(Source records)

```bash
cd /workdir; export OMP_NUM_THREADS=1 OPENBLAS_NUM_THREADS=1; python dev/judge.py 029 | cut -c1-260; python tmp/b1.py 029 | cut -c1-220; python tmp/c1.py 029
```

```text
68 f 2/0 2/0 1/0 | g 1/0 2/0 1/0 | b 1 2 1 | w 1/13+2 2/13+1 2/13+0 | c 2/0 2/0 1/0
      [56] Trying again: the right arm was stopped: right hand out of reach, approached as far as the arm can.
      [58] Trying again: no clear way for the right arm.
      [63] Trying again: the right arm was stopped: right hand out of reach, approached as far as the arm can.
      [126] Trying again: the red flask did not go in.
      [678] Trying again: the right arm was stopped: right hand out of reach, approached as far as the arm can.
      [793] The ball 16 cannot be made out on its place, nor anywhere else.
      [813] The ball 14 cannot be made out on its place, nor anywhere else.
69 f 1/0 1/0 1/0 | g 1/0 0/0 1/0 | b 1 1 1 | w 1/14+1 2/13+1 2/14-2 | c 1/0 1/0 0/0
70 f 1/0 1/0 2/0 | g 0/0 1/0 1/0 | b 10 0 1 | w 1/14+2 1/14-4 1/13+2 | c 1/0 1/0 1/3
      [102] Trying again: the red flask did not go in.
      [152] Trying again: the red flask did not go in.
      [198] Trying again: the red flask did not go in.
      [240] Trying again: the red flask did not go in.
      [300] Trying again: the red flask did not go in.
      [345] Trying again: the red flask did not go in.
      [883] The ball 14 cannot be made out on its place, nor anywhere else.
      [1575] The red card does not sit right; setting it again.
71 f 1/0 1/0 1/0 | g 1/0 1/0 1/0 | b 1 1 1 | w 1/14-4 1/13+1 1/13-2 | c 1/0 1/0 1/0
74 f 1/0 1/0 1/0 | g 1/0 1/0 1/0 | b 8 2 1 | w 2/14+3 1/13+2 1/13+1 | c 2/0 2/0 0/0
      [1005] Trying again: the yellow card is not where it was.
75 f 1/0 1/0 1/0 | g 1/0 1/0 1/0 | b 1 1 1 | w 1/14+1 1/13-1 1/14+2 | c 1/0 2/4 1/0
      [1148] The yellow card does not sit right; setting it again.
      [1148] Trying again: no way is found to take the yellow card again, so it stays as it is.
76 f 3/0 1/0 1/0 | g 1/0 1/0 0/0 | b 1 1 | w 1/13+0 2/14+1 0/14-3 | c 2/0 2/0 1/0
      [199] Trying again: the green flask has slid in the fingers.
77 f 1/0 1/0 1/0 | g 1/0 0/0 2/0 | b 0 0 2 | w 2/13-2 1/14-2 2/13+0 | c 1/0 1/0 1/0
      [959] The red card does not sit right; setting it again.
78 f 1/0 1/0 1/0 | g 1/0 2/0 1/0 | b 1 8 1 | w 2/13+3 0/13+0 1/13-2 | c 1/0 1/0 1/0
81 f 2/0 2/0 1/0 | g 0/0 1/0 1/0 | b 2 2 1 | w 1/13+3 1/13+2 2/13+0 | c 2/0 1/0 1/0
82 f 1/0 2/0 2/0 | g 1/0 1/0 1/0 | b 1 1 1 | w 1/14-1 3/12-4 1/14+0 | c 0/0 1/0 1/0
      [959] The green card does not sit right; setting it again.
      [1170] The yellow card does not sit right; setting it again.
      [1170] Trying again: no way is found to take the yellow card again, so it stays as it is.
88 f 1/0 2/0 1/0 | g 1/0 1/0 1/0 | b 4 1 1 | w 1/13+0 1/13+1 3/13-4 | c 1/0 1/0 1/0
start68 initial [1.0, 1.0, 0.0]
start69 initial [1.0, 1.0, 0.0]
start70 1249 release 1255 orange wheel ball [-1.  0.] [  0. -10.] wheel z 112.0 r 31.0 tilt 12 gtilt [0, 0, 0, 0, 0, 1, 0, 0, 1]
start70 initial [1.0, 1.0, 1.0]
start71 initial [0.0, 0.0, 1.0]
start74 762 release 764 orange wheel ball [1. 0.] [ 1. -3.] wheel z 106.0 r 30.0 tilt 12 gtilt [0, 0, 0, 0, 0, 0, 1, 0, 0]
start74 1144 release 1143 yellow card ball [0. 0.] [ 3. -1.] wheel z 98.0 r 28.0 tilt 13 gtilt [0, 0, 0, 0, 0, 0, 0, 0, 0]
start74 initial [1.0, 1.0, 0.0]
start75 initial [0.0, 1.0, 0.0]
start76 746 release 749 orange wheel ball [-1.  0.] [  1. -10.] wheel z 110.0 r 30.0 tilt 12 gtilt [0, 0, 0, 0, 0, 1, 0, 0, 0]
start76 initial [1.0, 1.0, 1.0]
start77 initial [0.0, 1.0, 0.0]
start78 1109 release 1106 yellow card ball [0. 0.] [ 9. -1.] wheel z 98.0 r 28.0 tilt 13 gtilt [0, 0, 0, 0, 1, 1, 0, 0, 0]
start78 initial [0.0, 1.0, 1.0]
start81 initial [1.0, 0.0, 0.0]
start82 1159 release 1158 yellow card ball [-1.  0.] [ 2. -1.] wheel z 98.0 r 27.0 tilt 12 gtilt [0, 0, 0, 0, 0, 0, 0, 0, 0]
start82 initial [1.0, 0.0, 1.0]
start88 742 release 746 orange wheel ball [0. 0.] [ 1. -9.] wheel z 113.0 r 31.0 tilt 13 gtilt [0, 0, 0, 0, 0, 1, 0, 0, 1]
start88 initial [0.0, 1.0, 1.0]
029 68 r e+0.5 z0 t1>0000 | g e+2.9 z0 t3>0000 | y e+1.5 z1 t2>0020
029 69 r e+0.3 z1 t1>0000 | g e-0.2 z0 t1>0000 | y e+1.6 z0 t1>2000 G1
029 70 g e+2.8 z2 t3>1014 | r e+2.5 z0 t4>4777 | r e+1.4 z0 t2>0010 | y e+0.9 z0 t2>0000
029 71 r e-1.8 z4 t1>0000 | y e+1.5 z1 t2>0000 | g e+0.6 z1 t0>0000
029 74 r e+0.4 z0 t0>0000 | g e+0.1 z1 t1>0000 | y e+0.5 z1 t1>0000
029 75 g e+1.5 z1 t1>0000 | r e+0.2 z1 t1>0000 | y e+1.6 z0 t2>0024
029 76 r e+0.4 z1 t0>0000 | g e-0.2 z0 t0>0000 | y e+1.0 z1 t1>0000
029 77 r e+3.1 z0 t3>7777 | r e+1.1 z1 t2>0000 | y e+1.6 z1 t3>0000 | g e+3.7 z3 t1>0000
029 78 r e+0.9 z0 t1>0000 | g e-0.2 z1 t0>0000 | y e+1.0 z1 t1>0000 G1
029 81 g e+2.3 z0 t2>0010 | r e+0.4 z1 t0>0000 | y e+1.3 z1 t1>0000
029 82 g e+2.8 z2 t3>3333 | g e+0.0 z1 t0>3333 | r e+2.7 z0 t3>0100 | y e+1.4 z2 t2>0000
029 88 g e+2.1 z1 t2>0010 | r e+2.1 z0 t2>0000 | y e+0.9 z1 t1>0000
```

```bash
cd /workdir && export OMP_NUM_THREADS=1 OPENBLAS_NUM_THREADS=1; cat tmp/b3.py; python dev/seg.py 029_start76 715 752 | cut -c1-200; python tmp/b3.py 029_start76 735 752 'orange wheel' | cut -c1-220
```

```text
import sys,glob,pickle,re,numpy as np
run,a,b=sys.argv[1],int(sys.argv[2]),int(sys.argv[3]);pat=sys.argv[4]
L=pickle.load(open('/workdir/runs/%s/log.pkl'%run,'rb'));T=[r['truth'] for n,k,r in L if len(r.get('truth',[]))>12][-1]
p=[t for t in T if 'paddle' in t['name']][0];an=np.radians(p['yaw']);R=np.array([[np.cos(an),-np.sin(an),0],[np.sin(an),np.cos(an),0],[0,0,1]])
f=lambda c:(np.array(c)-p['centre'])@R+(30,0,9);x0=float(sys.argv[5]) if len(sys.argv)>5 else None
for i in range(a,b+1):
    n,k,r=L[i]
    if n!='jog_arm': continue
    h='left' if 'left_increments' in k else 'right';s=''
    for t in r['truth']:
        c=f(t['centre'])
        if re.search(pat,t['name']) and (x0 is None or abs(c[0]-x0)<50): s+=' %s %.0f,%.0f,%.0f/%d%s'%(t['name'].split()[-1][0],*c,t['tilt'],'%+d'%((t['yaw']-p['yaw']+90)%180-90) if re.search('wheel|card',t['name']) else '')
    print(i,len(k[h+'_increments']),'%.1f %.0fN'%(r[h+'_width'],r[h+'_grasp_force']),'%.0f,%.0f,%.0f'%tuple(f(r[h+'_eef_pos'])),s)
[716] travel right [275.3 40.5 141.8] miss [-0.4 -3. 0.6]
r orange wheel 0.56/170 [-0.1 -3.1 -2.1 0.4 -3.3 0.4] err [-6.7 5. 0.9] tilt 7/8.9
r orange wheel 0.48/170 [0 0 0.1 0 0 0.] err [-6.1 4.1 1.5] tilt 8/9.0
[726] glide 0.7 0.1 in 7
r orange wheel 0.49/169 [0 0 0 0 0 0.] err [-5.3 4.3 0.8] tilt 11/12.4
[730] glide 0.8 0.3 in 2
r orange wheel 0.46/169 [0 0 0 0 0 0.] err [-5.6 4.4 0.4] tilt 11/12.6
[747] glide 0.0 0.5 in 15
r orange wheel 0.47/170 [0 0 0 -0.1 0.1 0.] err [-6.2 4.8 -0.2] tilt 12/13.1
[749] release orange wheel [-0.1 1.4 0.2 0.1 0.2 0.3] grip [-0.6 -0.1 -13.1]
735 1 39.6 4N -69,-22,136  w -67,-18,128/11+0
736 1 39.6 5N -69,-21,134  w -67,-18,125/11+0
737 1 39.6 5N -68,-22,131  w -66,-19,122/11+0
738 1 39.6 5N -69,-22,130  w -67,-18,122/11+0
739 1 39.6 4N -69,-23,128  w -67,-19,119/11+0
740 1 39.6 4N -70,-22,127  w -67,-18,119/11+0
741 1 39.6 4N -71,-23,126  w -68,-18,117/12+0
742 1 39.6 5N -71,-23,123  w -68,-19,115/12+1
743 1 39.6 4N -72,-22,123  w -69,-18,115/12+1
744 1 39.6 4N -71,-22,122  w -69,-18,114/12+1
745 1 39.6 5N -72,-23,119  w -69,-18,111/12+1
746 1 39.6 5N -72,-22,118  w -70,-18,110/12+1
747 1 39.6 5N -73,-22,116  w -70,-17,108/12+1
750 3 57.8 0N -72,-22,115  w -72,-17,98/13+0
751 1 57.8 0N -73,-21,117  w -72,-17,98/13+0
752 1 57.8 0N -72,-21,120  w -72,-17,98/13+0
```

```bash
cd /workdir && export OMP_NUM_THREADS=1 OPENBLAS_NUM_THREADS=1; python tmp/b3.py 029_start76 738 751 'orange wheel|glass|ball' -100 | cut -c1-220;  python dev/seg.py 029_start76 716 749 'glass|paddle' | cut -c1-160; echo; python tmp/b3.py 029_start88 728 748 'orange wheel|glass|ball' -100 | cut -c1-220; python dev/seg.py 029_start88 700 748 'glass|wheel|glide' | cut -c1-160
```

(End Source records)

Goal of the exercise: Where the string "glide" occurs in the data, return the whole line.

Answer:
[726] glide 0.7 0.1 in 7
[730] glide 0.8 0.3 in 2
[747] glide 0.0 0.5 in 15
cd /workdir && export OMP_NUM_THREADS=1 OPENBLAS_NUM_THREADS=1; python tmp/b3.py 029_start76 738 751 'orange wheel|glass|ball' -100 | cut -c1-220;  python dev/seg.py 029_start76 716 749 'glass|paddle' | cut -c1-160; echo; python tmp/b3.py 029_start88 728 748 'orange wheel|glass|ball' -100 | cut -c1-220; python dev/seg.py 029_start88 700 748 'glass|wheel|glide' | cut -c1-160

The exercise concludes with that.